Simon Diesch and Anna Markfort joined the long line of sailors and windsurfers who had to contend with the biggest pressure differences on the courses that day. "I'll take the liberty of saying that we didn't quite understand the conditions today either," admitted helmsman Simon Diesch (Württembergischer Yacht-Club) candidly.
With foresailor Anna Markfort (Verein Seglerhaus am Wannsee/Joersfelder Segel-Club), Simon Diesch had made a strong start to the Olympic premiere of the 470 mixed crews the day before in third place overall. On day two, the duo had to make up ground and found themselves in seventh place in the evening after finishing 9th and 10th.
Anna Markfort described what her crew had to deal with on the water: "It was foreseeable that the high temperatures currently prevailing here would do something to the wind over land. And that's what happened. The wind first had to come over an island before it arrived here in the bay. You could feel that on the water. It was very, very choppy. There were some strong gusts, but also strong holes. The turns were so fast that you could hardly see.

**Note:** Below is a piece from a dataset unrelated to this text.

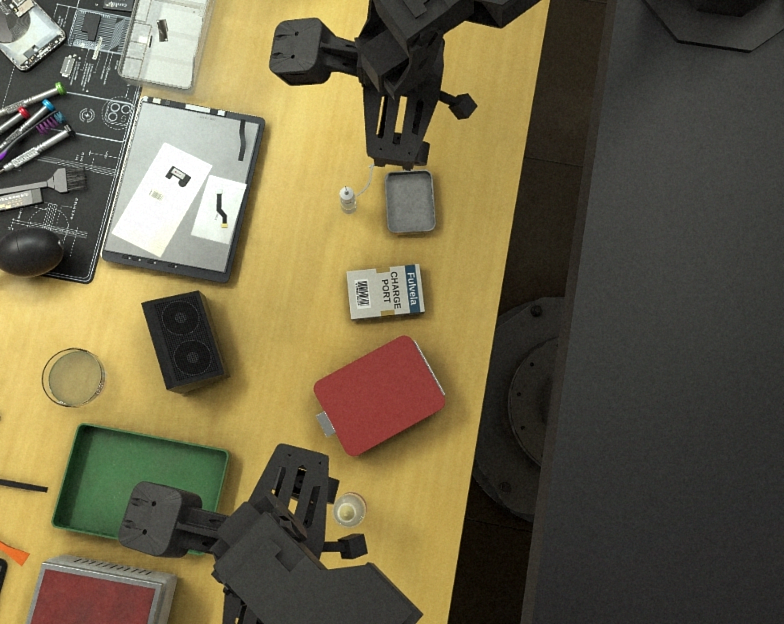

No rhythm that we could recognise at least."
The wind didn't realise that it should have turned to the left" (Simon Diesch)
Simon Diesch added with a smile: "We found ourselves at the end of the left-hand field at some point and said that the wind would have to turn left at some point, based on the numbers. Hopefully the wind knows it too. And, no, the wind didn't know that it should have turned left." In the evening, Simon Diesch reported that his crew still had an application for compensation pending. Simon Diesch said: "We still have a redress in because we had a leeward break and we are convinced that they wrote us down too far back."
Like their team-mates, Ilca 7 helmsman Philipp Buhl (Segelclub Alpsee-Immenstadt/Norddeutscher Regatta Verein) and Ilca 6 helmswoman Julia Büsselberg also had to contend with the diffuse conditions. The 34-year-old from Allgäu dropped back to 14th place, finishing 26th and 11th. After his return to the harbour, Philipp Buhl said: "It really hurts when things don't go at all in the conditions that you are actually looking forward to and that you are particularly good at. I didn't know whether to cry or laugh." According to Buhl, his coach Alex Schlonski "did his best to get him back on his feet" between races. He has four more races left in his third Olympic attempt to advance as far as possible.
Buhl's own view of the future prospects: "The medal isn't quite away yet, but it's pretty far away." Julia Büsselberg dropped back to 20th place on Saturday with 27th, 24th and 27th. "I don't know what caused it. I didn't feel terribly slow on the cross. I definitely wasn't able to utilise my strength of being fast on the downwind. I was really slow there. And then I couldn't quite figure out what the wind was doing today. It wasn't right for us to do the spins in the middle today." Julia Büsselberg's plan for the evening: "Debriefing, with a film on the bike, relax and take it easy again."